Devant la complexité de la notion de paritarisme, ce rapport ne vise pas à retracer l’historique du paritarisme, mais à procéder à un état des lieux du champ paritaire. À travers une démarche de socioanalyse, il s’agit d’interpréter les propos recueillis auprès d’acteurs du paritarisme.
L’objectif est d’apprécier en quoi le substrat à l’intérieur duquel se constituent les expériences de ces acteurs façonne et alimente la manière dont ils vivent et pratiquent à leur manière le paritarisme. Les parties suivantes de ce rapport portent plus précisément sur la vie et les trajectoires des acteurs du paritarisme, leurs pratiques et enfin les modes de défense du paritarisme et les stratégies pour y parvenir.
Le champ paritaire est traversé par de puissants mouvements de fonds et interroge quant à la nature de son devenir, entre déclin et métamorphose. Les acteurs interrogés se sont fait l’écho de ces transformations et des efforts fournis pour dépasser les difficultés. Cet investissement dans la longue témoigne d’un engagement né dans un environnement socio-culturel propice à la production d’une disposition à l’attention aux injustices sociales et, plus largement, à une forme de conscience politique.

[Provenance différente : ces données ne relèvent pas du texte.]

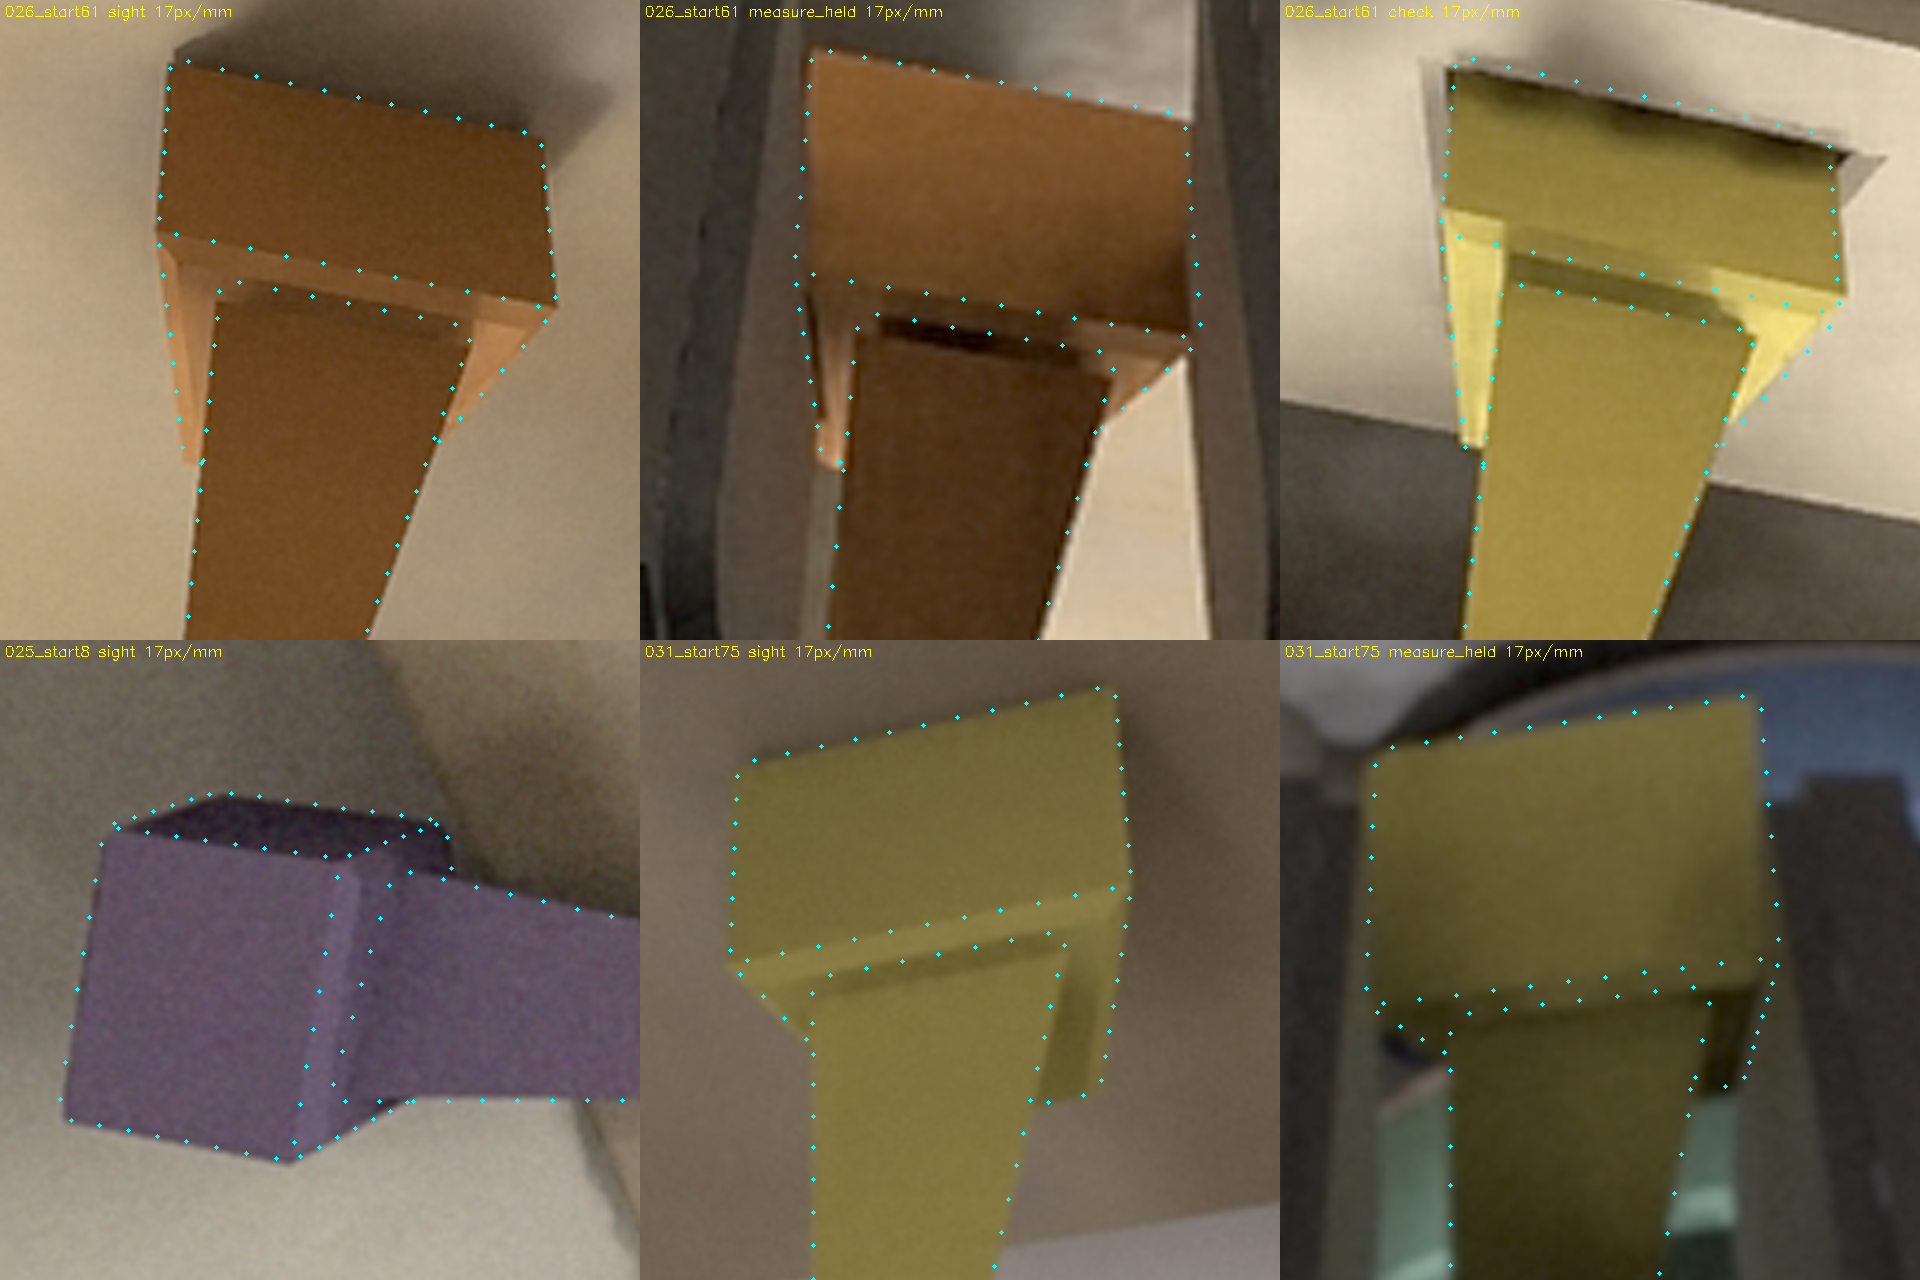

Il convient de démystifier l’idée d’une gouvernance axiologiquement neutre, idée que les tenants du réalisme s’évertuent à répandre et qui se confond avec la consolidation de leurs intérêts bien compris.
On voit là tout l’enjeu de la formation syndicale autour de la transmission avec des acteurs clés, vecteurs de mémoire et porteurs d’expériences. La permanence des institutions structurantes dépend alors de l’investissement des militants. Or, le capitalisme néolibéral mine les ressorts de l’engagement au nom de l’idée d’une justice sociale. Les politiques néolibérales encouragent et entraînent toute une série de désajustements. Ce climat n’est propice ni à l’existence de collectifs institués ni à l’engagement dans une cause commune. Ce faisant, les gouvernements (néo)libéraux participent activement à un processus de désaffiliation généralisée de grande ampleur. Et c’est à ce titre que les politiques viennent heurter de plein fouet la raison d’être anthropologique du paritarisme. Les fondements de la rationalité néolibérale expliquent l’emprise que tentent d’exercer les gouvernements néolibéraux sur le paritarisme qui apparaît comme un rempart à l’extension de la logique du marché et aux « réformes ».
Se pose alors l’enjeu de la capacité de résistance. Les affinités idéologiques entre gouvernements néolibéraux et grand patronat conduisent à réduire mécaniquement les marges d’action des représentants des salariés. D’où une certaine ambiguïté du paritarisme dans la mise en œuvre, lorsque les marges d’action des représentants des salariés se réduisent face à une coalition idéologique d’intérêts entre représentants de l’État et représentants patronaux. Les transformations du champ paritaire sont ainsi prises dans ce processus de déconstruction propre à l’histoire du capitalisme.
Vecteur d’affiliations, le paritarisme est plus que malmené par les soubresauts provoqués par ces processus et la dimension anthropologique qui est la sienne ne peut plus être assumée.